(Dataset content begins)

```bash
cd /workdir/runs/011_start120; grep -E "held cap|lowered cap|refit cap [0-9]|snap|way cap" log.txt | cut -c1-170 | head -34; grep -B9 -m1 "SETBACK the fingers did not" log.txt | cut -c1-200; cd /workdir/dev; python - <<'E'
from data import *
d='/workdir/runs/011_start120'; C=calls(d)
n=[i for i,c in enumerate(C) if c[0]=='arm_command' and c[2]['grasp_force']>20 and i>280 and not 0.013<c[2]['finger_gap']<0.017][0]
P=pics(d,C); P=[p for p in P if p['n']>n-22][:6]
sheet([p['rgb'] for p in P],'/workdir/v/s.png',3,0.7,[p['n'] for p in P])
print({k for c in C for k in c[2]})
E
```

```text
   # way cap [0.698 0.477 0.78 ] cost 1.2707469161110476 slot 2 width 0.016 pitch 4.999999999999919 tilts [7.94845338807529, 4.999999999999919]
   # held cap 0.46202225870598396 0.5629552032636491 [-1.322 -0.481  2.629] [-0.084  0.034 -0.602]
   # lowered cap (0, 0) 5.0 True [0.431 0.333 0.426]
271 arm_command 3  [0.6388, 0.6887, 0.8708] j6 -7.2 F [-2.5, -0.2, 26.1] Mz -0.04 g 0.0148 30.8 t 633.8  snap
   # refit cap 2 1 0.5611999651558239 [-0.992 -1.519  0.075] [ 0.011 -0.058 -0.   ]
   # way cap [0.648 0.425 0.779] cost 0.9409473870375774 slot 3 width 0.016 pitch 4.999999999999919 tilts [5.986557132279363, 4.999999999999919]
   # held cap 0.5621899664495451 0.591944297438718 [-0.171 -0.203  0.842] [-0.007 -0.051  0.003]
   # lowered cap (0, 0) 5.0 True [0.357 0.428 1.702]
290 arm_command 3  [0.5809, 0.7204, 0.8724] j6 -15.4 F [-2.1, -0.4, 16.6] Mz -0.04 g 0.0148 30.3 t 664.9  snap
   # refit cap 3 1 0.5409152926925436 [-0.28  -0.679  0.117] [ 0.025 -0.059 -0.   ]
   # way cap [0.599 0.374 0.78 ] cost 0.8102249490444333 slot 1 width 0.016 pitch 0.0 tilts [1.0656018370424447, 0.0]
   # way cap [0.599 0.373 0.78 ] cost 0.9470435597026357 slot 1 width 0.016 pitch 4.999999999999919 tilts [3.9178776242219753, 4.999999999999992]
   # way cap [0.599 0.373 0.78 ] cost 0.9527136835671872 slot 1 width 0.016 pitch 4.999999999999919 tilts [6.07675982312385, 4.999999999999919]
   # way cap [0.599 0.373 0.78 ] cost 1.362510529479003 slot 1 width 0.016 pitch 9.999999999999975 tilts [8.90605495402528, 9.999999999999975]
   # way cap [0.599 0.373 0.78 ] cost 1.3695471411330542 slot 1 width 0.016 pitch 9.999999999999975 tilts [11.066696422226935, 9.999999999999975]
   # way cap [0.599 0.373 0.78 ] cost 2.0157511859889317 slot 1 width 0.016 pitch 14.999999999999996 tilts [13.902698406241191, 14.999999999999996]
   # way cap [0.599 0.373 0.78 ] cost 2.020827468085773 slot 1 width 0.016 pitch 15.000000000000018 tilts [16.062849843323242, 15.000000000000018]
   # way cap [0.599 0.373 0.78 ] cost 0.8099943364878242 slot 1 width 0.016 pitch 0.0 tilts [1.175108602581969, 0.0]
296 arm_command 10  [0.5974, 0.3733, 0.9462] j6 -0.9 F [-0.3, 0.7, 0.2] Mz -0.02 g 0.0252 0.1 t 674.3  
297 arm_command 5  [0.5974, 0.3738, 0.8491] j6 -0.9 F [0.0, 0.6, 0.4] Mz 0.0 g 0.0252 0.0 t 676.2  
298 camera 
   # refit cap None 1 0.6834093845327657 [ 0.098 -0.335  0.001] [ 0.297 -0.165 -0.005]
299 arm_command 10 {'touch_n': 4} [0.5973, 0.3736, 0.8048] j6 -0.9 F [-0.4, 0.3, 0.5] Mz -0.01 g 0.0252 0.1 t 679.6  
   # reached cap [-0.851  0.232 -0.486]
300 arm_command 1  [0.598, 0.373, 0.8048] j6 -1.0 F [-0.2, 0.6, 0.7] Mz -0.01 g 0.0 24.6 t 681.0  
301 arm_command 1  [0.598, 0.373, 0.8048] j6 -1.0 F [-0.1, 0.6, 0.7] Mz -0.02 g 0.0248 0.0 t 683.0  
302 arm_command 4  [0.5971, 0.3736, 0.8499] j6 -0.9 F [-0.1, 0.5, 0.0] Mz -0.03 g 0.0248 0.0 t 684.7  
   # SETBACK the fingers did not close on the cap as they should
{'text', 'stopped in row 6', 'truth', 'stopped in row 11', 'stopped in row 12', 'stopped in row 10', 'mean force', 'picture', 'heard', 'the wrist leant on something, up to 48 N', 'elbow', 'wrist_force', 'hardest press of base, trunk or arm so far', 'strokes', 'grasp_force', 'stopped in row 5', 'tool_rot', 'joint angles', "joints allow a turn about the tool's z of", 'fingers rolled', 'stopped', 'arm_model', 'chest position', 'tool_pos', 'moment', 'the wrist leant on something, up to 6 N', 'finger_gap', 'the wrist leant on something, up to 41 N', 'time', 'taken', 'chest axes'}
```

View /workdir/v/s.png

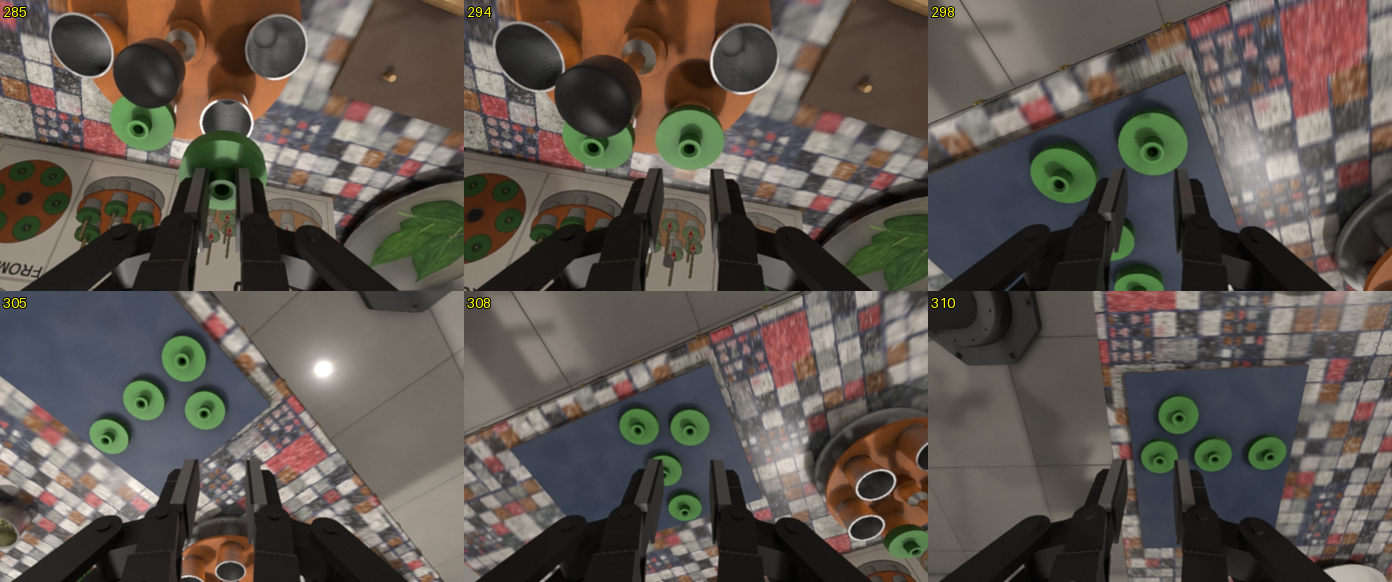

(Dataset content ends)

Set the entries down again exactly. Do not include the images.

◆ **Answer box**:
```bash
cd /workdir/runs/011_start120; grep -E "held cap|lowered cap|refit cap [0-9]|snap|way cap" log.txt | cut -c1-170 | head -34; grep -B9 -m1 "SETBACK the fingers did not" log.txt | cut -c1-200; cd /workdir/dev; python - <<'E'
from data import *
d='/workdir/runs/011_start120'; C=calls(d)
n=[i for i,c in enumerate(C) if c[0]=='arm_command' and c[2]['grasp_force']>20 and i>280 and not 0.013<c[2]['finger_gap']<0.017][0]
P=pics(d,C); P=[p for p in P if p['n']>n-22][:6]
sheet([p['rgb'] for p in P],'/workdir/v/s.png',3,0.7,[p['n'] for p in P])
print({k for c in C for k in c[2]})
E
```

```text
   # way cap [0.698 0.477 0.78 ] cost 1.2707469161110476 slot 2 width 0.016 pitch 4.999999999999919 tilts [7.94845338807529, 4.999999999999919]
   # held cap 0.46202225870598396 0.5629552032636491 [-1.322 -0.481  2.629] [-0.084  0.034 -0.602]
   # lowered cap (0, 0) 5.0 True [0.431 0.333 0.426]
271 arm_command 3  [0.6388, 0.6887, 0.8708] j6 -7.2 F [-2.5, -0.2, 26.1] Mz -0.04 g 0.0148 30.8 t 633.8  snap
   # refit cap 2 1 0.5611999651558239 [-0.992 -1.519  0.075] [ 0.011 -0.058 -0.   ]
   # way cap [0.648 0.425 0.779] cost 0.9409473870375774 slot 3 width 0.016 pitch 4.999999999999919 tilts [5.986557132279363, 4.999999999999919]
   # held cap 0.5621899664495451 0.591944297438718 [-0.171 -0.203  0.842] [-0.007 -0.051  0.003]
   # lowered cap (0, 0) 5.0 True [0.357 0.428 1.702]
290 arm_command 3  [0.5809, 0.7204, 0.8724] j6 -15.4 F [-2.1, -0.4, 16.6] Mz -0.04 g 0.0148 30.3 t 664.9  snap
   # refit cap 3 1 0.5409152926925436 [-0.28  -0.679  0.117] [ 0.025 -0.059 -0.   ]
   # way cap [0.599 0.374 0.78 ] cost 0.8102249490444333 slot 1 width 0.016 pitch 0.0 tilts [1.0656018370424447, 0.0]
   # way cap [0.599 0.373 0.78 ] cost 0.9470435597026357 slot 1 width 0.016 pitch 4.999999999999919 tilts [3.9178776242219753, 4.999999999999992]
   # way cap [0.599 0.373 0.78 ] cost 0.9527136835671872 slot 1 width 0.016 pitch 4.999999999999919 tilts [6.07675982312385, 4.999999999999919]
   # way cap [0.599 0.373 0.78 ] cost 1.362510529479003 slot 1 width 0.016 pitch 9.999999999999975 tilts [8.90605495402528, 9.999999999999975]
   # way cap [0.599 0.373 0.78 ] cost 1.3695471411330542 slot 1 width 0.016 pitch 9.999999999999975 tilts [11.066696422226935, 9.999999999999975]
   # way cap [0.599 0.373 0.78 ] cost 2.0157511859889317 slot 1 width 0.016 pitch 14.999999999999996 tilts [13.902698406241191, 14.999999999999996]
   # way cap [0.599 0.373 0.78 ] cost 2.020827468085773 slot 1 width 0.016 pitch 15.000000000000018 tilts [16.062849843323242, 15.000000000000018]
   # way cap [0.599 0.373 0.78 ] cost 0.8099943364878242 slot 1 width 0.016 pitch 0.0 tilts [1.175108602581969, 0.0]
296 arm_command 10  [0.5974, 0.3733, 0.9462] j6 -0.9 F [-0.3, 0.7, 0.2] Mz -0.02 g 0.0252 0.1 t 674.3  
297 arm_command 5  [0.5974, 0.3738, 0.8491] j6 -0.9 F [0.0, 0.6, 0.4] Mz 0.0 g 0.0252 0.0 t 676.2  
298 camera 
   # refit cap None 1 0.6834093845327657 [ 0.098 -0.335  0.001] [ 0.297 -0.165 -0.005]
299 arm_command 10 {'touch_n': 4} [0.5973, 0.3736, 0.8048] j6 -0.9 F [-0.4, 0.3, 0.5] Mz -0.01 g 0.0252 0.1 t 679.6  
   # reached cap [-0.851  0.232 -0.486]
300 arm_command 1  [0.598, 0.373, 0.8048] j6 -1.0 F [-0.2, 0.6, 0.7] Mz -0.01 g 0.0 24.6 t 681.0  
301 arm_command 1  [0.598, 0.373, 0.8048] j6 -1.0 F [-0.1, 0.6, 0.7] Mz -0.02 g 0.0248 0.0 t 683.0  
302 arm_command 4  [0.5971, 0.3736, 0.8499] j6 -0.9 F [-0.1, 0.5, 0.0] Mz -0.03 g 0.0248 0.0 t 684.7  
   # SETBACK the fingers did not close on the cap as they should
{'text', 'stopped in row 6', 'truth', 'stopped in row 11', 'stopped in row 12', 'stopped in row 10', 'mean force', 'picture', 'heard', 'the wrist leant on something, up to 48 N', 'elbow', 'wrist_force', 'hardest press of base, trunk or arm so far', 'strokes', 'grasp_force', 'stopped in row 5', 'tool_rot', 'joint angles', "joints allow a turn about the tool's z of", 'fingers rolled', 'stopped', 'arm_model', 'chest position', 'tool_pos', 'moment', 'the wrist leant on something, up to 6 N', 'finger_gap', 'the wrist leant on something, up to 41 N', 'time', 'taken', 'chest axes'}
```

View /workdir/v/s.png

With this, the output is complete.